Even with their new addition, the New England Revolution aren't exactly the Club of Death. But Jermaine Jones should, right off the bat, make them significantly better than they were through the first two-thirds of the 2014 season – and that may be enough to get them a spot in the Eastern Conference playoffs.
The Revs currently play a 4-1-4-1 that often looks like a 4-3-3 as Diego Fagundez and the other winger – often Teal Bunbury, but lately Kelyn Rowe – push up higher into the attack. One wide player (usually Fagundez on the left) pinches inside late in attack while the other plays tighter in possession. The central midfield trio – which is where Jones will slot – shares box-to-box duties.
It's a fairly standard and intuitive lineup that just hasn't quite worked, mostly for defensive reasons. New England's got two wins since the end of May, against tail-spinning Colorado and death-spiraling Chivas TBD. They've proved relatively easy to beat with 12 losses, seven of those by multiple goals.
Much of New England's struggles are down to the lack of a true field general in central midfield – a Michael Bradley, a Benny Feilhaber or even a Gonzalo Pineda. Lee Nguyen is a creator who plays something close to a pure No. 10 role; so does Rowe when he's deployed in central midfield, and the same goes for Daigo Kobayashi. That leaves a larger portion of defensive work for the lone d-mid.

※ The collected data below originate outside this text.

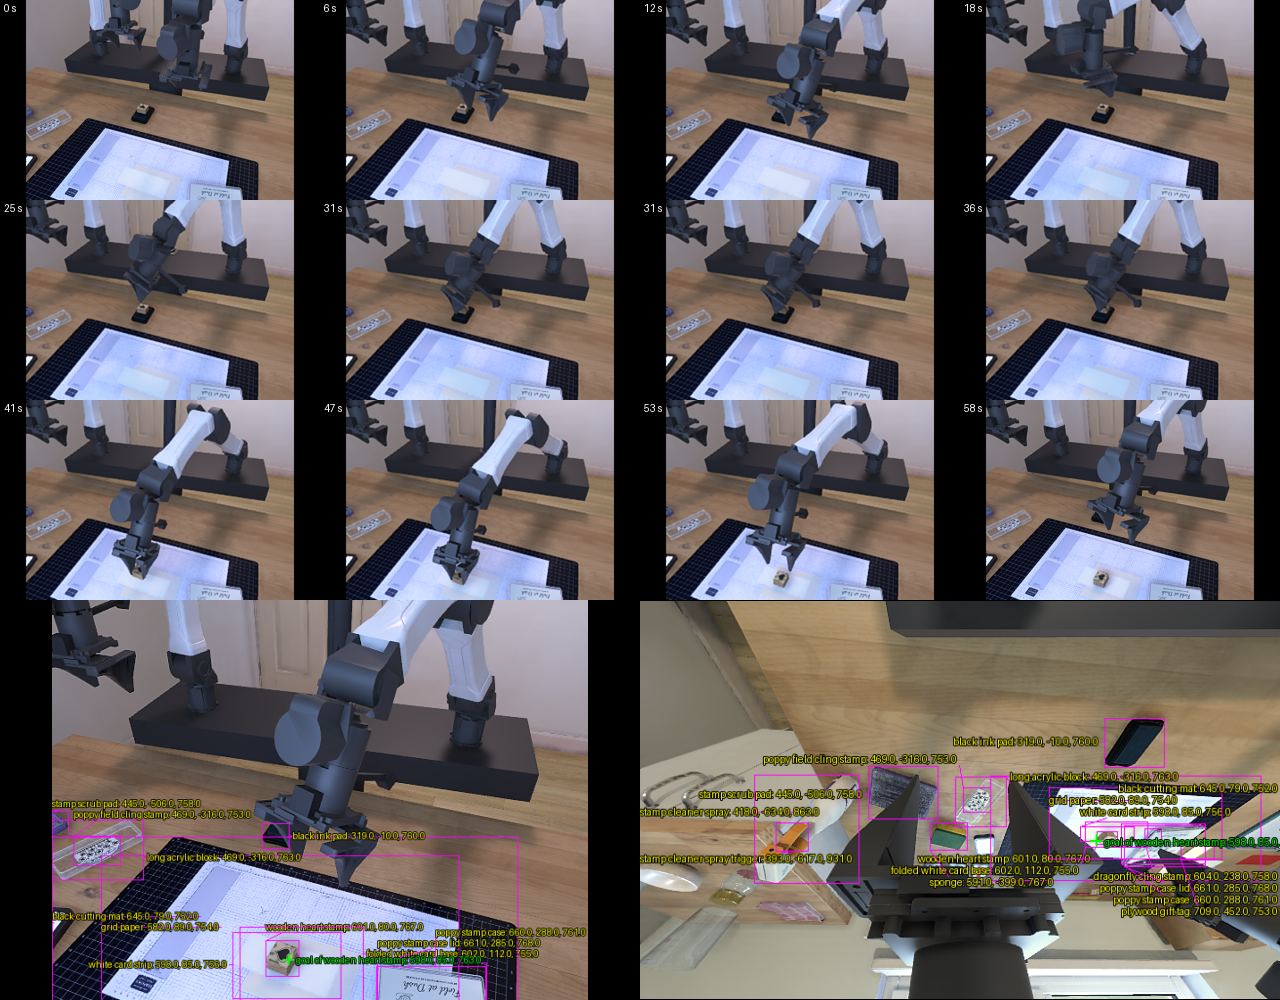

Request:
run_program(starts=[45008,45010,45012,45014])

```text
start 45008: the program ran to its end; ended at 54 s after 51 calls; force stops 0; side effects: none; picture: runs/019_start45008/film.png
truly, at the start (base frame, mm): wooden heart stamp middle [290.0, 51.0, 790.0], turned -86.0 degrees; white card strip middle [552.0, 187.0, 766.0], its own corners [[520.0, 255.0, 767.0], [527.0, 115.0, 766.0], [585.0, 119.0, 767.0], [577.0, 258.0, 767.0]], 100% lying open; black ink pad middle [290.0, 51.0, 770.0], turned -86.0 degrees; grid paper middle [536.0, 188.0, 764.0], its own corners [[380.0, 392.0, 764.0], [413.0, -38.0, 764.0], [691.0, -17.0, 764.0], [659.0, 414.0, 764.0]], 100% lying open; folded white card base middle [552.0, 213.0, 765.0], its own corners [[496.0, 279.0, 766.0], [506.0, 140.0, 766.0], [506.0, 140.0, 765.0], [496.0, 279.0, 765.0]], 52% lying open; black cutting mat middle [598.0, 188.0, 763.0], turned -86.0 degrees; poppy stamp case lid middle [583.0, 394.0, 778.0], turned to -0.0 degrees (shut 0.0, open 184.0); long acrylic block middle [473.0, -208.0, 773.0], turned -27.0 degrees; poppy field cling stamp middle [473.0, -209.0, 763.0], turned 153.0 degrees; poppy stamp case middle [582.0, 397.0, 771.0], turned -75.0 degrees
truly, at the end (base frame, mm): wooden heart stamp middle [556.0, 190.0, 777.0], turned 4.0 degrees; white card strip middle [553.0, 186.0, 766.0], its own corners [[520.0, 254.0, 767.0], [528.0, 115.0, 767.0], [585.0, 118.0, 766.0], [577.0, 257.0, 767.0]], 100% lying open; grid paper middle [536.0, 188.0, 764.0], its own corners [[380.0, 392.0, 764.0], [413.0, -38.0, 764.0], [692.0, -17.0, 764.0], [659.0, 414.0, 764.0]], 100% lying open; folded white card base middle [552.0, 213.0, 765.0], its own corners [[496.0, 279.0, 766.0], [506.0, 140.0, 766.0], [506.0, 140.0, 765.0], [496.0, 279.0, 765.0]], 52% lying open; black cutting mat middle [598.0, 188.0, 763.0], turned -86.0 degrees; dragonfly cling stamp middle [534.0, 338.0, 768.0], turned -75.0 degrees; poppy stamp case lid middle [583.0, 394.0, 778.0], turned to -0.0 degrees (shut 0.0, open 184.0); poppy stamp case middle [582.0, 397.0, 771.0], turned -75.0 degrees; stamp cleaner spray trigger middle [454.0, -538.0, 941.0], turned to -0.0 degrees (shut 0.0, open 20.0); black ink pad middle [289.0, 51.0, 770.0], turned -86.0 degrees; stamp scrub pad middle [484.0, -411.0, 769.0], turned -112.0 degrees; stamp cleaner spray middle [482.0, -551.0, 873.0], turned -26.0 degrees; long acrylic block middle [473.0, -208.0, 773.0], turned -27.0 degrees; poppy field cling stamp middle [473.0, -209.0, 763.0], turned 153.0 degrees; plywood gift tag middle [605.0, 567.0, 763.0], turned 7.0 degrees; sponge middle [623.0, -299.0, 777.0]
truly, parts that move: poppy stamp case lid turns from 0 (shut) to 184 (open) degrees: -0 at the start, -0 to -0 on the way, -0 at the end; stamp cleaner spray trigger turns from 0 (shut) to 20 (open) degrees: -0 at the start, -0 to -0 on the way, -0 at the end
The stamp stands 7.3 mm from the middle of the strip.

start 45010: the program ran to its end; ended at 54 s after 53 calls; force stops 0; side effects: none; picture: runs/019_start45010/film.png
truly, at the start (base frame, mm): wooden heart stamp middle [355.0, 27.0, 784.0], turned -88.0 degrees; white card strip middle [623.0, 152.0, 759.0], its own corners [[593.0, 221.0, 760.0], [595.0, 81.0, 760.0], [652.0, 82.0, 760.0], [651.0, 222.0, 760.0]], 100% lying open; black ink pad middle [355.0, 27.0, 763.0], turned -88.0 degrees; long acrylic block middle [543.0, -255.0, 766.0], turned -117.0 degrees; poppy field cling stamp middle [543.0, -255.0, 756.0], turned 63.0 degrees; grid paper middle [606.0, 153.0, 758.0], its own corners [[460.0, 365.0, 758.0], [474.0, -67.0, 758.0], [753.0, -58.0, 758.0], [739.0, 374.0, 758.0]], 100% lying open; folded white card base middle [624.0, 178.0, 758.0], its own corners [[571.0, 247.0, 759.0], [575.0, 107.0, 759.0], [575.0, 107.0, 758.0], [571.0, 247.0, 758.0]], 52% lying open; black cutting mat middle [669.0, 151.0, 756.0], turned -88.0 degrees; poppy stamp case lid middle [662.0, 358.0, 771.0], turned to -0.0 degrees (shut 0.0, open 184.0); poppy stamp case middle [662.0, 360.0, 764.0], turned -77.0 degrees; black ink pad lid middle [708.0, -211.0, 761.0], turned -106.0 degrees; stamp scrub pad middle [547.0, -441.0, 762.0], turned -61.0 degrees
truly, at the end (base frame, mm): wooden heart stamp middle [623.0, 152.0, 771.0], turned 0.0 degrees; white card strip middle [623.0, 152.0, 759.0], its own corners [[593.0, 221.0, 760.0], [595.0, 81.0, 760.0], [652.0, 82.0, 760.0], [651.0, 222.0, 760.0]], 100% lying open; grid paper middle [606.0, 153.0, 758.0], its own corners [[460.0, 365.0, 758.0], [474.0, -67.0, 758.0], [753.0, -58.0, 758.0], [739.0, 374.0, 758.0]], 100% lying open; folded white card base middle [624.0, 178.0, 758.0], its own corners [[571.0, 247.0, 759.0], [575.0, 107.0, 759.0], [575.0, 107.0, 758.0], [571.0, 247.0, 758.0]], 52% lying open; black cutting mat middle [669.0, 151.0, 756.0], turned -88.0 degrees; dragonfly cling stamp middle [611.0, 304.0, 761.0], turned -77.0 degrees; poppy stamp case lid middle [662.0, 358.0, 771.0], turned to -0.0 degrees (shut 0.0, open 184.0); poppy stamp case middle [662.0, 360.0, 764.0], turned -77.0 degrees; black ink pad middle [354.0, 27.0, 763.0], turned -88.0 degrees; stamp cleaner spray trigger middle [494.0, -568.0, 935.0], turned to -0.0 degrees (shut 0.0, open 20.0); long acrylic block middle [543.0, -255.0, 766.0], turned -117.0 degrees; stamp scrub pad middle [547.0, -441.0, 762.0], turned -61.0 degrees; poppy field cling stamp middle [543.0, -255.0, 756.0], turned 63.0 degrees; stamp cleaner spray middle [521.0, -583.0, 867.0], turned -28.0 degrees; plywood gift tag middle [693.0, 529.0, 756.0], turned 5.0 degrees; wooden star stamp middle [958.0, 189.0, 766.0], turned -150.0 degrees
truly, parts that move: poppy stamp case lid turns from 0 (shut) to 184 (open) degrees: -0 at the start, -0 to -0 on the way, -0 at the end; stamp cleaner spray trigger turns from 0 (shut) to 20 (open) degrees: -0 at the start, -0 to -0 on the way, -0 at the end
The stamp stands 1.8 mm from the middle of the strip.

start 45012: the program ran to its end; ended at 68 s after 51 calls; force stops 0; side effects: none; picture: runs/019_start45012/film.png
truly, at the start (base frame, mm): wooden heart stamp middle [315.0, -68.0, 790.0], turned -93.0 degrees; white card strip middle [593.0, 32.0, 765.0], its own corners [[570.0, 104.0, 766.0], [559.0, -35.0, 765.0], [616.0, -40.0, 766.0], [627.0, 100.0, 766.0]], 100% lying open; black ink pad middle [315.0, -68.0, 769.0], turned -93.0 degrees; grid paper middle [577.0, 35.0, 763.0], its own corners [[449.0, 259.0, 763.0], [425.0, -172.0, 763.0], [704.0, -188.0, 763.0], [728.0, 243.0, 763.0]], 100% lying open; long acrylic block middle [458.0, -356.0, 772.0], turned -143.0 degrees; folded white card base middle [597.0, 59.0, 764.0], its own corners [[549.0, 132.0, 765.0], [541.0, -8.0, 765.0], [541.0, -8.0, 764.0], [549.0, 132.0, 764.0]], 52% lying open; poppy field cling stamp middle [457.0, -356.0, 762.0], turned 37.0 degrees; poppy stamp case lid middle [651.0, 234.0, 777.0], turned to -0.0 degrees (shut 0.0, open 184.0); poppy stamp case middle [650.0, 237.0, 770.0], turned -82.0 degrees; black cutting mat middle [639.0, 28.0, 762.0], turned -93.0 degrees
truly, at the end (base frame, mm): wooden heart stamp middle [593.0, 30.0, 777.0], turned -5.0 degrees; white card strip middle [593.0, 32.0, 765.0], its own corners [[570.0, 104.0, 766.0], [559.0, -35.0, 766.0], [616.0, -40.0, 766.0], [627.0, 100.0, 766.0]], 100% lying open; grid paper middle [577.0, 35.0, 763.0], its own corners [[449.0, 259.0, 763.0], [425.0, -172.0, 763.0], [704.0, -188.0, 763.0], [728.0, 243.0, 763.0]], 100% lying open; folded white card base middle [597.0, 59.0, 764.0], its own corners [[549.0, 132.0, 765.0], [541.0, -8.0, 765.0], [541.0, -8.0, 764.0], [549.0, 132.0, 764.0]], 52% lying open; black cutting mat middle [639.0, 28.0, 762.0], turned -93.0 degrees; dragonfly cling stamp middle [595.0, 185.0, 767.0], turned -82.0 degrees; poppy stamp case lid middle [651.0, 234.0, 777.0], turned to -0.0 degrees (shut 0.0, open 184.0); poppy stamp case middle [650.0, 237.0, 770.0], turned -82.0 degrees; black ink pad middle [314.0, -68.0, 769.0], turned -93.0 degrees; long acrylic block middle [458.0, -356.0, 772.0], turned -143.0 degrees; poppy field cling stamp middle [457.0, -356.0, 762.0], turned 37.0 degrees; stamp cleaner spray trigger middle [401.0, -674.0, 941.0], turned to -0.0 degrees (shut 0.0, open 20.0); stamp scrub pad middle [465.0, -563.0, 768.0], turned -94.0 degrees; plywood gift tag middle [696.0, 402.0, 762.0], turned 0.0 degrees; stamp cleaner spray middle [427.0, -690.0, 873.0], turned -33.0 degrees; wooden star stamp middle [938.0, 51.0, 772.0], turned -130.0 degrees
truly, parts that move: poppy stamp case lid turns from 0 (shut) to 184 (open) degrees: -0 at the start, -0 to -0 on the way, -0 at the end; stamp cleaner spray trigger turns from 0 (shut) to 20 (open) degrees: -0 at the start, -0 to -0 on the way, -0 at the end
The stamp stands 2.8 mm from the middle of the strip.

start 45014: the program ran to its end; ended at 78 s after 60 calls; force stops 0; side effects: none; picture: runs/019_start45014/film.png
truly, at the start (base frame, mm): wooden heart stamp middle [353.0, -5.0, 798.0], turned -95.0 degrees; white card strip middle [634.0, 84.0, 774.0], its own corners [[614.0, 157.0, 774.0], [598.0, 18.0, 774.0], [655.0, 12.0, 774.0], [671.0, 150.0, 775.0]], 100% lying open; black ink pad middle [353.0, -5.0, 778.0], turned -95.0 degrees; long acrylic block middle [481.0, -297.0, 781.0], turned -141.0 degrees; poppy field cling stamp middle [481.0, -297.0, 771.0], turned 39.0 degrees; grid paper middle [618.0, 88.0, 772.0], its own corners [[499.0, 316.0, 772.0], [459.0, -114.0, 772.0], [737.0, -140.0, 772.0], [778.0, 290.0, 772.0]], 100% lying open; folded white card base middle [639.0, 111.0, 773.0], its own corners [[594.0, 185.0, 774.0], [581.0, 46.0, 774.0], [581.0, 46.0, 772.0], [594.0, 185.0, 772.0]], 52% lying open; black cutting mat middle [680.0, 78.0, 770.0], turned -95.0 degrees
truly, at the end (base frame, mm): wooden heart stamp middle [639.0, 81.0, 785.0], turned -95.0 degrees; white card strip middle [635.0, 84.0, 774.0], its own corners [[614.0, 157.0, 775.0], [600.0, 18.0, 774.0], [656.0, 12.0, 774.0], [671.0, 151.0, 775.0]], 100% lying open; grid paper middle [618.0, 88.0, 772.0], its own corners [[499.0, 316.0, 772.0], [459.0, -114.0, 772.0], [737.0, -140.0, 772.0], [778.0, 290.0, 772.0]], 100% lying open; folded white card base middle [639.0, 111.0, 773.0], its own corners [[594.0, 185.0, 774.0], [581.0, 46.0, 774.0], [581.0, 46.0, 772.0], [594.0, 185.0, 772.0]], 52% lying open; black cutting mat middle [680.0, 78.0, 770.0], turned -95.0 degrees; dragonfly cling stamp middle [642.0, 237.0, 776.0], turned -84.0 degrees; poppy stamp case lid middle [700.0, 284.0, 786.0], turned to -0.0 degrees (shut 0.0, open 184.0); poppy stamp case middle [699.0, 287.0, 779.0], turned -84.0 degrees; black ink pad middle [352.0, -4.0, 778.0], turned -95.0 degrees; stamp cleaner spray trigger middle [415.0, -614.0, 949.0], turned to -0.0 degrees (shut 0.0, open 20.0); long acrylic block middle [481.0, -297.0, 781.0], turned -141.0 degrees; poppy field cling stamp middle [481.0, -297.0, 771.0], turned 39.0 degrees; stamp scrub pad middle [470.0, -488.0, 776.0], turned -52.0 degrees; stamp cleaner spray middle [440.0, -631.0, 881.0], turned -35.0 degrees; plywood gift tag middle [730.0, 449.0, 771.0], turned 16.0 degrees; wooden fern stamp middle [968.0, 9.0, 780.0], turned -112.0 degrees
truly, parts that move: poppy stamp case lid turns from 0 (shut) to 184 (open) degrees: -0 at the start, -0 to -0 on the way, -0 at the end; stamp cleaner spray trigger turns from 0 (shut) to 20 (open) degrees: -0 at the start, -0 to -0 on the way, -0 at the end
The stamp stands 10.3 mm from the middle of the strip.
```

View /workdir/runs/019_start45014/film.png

I mentioned Bradley, Feilhaber and Pineda because Jones will bring to the Revs a bit of what they each add to their respective teams. Those three guys all have slightly different skillsets and play slightly different roles, but they have roughly equivalent functions: control where on the field the game is played, and do it from central midfield. In so doing, those three put their own team's true attackers in positions to do serious damage (while I typed that Dom Oduro just biffed another Bradley through-ball into the 12th row, but hey, it happens).
Here's what I mean by controlling the game:
For more on Centrality in particular, please read Devin Pleuler's excellent column from last week.
Now, even as they fill a similar role for their teams, they go about it in different ways:
Jones is a safe bet to be somewhere in the middle of them. He's born and bred in Germany, so we know we can hit the long-ball:
But we also know he can play keep-ball a little bit when he's locked in.
"Locked in" will be an issue on the other side of the ball as well. Here's what I wrote way back in Week 3:
New England were a trendy pick to compete at the top of the East this season, and on the face of it, it makes sense: They were a young team in 2013 that jelled and improved, and why shouldn't that continue?
Because now they've been scouted, and now they're being overrun in central midfield. And that's causing a cascade of positional issues that's led to this early-season sputter.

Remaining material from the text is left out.